読み方 : こうぞうかチャート

構造化チャート【structured chart】

概要

構造化チャートとは、プログラムの処理手順を、あらかじめ決められた基本的な制御構造の組み合わせとして図示する手法。構造化プログラミングの基本構造である順次構造選択構造反復構造を用いてアルゴリズムを記述し、処理の流れを整然と表現できる。
構造化チャートのイメージ画像

従来のフローチャートは矢印による自由な分岐を許容するため、複雑なプログラムでは図が錯綜し、論理構造の把握が難しくなりやすい。構造化チャートはこの問題に対応するため、表現できる制御構造をあらかじめ制限し、図の形と処理の構造が一致するよう規格化されている。

代表的なものに「NSチャート」と「PAD」(Problem Analysis Diagram)がある。NSチャートは1970年代にアメリカで考案されたもので、矢印を用いず、長方形のブロックを縦に積み重ねて順次処理を表し、選択や反復を特定の図形パターンで囲む形で記述する。

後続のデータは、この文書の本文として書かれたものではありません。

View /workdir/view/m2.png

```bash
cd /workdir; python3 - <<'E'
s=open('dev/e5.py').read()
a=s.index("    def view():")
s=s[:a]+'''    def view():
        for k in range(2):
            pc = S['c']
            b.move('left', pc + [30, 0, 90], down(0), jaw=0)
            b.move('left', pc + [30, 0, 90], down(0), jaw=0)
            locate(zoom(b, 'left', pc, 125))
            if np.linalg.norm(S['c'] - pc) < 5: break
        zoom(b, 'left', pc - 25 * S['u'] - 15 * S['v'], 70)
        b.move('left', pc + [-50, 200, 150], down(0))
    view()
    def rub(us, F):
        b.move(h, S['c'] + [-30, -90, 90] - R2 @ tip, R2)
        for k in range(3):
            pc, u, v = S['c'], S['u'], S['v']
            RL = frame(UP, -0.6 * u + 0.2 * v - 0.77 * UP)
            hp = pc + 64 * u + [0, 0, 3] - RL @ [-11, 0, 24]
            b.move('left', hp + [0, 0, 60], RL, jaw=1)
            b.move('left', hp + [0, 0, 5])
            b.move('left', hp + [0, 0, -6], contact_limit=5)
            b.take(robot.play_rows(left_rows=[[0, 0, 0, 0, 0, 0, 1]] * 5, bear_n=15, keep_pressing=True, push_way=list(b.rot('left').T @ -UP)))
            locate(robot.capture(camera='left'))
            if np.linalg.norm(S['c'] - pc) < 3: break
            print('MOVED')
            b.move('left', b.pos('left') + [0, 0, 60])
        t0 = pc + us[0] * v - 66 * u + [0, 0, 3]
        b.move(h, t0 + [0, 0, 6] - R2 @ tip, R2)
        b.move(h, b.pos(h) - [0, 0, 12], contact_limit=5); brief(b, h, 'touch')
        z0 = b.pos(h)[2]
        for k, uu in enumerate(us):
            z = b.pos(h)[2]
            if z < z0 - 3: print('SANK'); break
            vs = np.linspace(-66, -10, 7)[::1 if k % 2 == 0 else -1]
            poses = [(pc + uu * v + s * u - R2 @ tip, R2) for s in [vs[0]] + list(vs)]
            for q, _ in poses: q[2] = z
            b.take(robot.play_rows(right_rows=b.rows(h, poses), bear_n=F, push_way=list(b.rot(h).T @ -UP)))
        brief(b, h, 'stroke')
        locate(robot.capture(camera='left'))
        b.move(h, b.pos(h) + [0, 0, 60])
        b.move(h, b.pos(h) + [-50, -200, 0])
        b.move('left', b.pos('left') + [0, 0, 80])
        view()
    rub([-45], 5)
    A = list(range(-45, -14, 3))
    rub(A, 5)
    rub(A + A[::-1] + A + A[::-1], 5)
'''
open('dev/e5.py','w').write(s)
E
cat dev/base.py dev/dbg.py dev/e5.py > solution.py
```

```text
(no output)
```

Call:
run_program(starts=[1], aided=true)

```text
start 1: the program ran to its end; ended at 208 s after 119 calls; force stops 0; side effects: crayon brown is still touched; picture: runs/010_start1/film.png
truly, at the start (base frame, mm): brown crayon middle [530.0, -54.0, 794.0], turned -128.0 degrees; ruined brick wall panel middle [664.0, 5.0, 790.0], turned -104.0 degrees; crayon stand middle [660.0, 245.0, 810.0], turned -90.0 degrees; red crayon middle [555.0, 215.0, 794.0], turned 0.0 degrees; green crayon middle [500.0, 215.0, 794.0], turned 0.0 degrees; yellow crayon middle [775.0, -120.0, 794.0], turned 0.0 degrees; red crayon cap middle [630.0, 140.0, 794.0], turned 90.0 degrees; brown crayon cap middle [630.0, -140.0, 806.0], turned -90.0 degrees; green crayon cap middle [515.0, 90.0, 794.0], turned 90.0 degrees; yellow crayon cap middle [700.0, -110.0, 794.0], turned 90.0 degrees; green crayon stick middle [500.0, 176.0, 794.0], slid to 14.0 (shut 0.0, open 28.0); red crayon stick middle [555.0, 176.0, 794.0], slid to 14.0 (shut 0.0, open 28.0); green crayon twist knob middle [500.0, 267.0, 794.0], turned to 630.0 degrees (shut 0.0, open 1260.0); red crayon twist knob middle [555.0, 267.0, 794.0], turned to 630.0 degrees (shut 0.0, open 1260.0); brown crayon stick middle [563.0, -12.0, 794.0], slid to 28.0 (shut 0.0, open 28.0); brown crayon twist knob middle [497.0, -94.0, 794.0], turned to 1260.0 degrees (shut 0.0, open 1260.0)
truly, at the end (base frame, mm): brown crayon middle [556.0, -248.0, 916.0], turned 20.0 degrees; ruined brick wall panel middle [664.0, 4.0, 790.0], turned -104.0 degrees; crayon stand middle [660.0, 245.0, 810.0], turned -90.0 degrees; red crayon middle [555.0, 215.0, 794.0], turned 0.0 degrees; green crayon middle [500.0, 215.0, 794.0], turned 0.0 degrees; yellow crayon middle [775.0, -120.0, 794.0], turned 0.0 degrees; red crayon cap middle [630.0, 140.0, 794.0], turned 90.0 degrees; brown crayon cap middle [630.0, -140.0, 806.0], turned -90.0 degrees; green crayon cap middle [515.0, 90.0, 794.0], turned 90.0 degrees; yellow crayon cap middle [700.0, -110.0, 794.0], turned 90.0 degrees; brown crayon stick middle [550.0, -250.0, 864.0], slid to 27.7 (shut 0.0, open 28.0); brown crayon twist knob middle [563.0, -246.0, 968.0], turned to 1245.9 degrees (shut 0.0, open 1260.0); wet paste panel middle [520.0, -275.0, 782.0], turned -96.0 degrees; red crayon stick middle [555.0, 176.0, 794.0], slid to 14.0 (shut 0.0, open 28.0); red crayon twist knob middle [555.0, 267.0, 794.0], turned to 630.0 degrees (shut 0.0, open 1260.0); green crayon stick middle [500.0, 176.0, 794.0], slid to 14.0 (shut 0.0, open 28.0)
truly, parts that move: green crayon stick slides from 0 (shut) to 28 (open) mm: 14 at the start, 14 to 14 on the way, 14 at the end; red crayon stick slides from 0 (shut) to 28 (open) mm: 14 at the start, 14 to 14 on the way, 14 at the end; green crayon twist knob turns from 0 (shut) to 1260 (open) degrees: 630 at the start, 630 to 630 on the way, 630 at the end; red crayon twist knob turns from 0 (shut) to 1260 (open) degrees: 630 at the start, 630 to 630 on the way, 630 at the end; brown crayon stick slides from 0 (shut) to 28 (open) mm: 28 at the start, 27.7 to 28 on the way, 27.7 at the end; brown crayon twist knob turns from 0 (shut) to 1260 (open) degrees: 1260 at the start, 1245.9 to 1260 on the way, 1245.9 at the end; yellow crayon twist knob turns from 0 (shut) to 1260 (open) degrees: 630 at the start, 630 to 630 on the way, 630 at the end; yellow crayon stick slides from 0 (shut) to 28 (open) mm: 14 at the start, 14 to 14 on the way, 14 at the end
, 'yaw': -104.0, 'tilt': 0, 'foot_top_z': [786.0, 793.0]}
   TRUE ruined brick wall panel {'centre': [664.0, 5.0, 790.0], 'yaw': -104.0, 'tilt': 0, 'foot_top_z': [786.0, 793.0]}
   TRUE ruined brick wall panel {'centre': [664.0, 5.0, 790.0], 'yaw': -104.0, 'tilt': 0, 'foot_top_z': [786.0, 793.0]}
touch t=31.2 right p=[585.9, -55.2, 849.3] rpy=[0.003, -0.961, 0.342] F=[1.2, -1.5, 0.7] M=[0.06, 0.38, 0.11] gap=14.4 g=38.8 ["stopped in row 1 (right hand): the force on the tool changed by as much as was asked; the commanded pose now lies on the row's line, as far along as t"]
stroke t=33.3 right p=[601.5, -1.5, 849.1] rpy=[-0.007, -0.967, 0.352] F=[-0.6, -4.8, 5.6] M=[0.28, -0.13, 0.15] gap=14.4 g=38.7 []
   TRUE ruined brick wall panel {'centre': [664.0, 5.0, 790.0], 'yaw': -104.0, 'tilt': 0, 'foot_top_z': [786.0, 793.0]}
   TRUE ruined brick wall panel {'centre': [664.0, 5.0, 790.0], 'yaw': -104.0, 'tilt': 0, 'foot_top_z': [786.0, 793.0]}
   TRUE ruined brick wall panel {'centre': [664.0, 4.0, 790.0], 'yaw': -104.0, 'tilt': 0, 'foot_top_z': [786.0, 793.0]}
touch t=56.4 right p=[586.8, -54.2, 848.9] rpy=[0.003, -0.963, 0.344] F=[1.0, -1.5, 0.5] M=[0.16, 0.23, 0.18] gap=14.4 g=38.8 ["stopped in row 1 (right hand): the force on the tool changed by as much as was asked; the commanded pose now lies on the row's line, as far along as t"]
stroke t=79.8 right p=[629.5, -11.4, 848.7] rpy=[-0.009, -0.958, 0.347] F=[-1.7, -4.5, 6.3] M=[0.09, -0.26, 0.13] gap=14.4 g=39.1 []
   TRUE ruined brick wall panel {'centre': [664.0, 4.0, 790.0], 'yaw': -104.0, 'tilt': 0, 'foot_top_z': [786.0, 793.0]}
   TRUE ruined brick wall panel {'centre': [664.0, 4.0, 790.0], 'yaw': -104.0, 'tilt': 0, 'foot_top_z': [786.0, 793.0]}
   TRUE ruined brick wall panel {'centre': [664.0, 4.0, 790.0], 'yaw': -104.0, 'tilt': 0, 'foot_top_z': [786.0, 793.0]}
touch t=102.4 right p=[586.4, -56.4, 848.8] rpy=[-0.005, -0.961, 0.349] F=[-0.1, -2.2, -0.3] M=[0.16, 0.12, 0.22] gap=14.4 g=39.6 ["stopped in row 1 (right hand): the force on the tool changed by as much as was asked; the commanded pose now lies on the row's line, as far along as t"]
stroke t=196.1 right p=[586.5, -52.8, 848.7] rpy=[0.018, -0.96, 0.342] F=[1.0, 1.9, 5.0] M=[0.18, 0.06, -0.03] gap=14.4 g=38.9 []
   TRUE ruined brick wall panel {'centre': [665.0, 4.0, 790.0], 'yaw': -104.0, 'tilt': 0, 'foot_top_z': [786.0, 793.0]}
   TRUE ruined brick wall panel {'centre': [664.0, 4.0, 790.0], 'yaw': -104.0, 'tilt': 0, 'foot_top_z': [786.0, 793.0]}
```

PADは同時期に日本の日立製作所が開発した記法で、処理の階層を左から右への木構造で展開して示す。記法は異なるが、どちらも構造化プログラミングの原則を図の形式に落とし込んでいる点で共通している。

図の構造上、処理の飛び先を任意に指定する「goto文」的な分岐は表現できない。これにより、いわゆるスパゲティコードになりやすい設計を排除し、誰が読んでも論理の流れを追いやすい記述が可能になる。また、図の形がそのままプログラムの制御構造に対応するため、コードへの変換も比較的機械的に行える。

実務上は、コーディング前にアルゴリズムを整理する設計ドキュメントとして、あるいは既存プログラムの処理内容を記述する仕様書として活用されてきた。現在は「UML」(Unified Modeling Language)など他のモデリング手法が広く普及し、構造化チャートを作成する機会は減少しているが、情報処理技術者試験の出題範囲には今も含まれており、アルゴリズムの学習や処理設計の基礎を理解する場面で参照されることがある。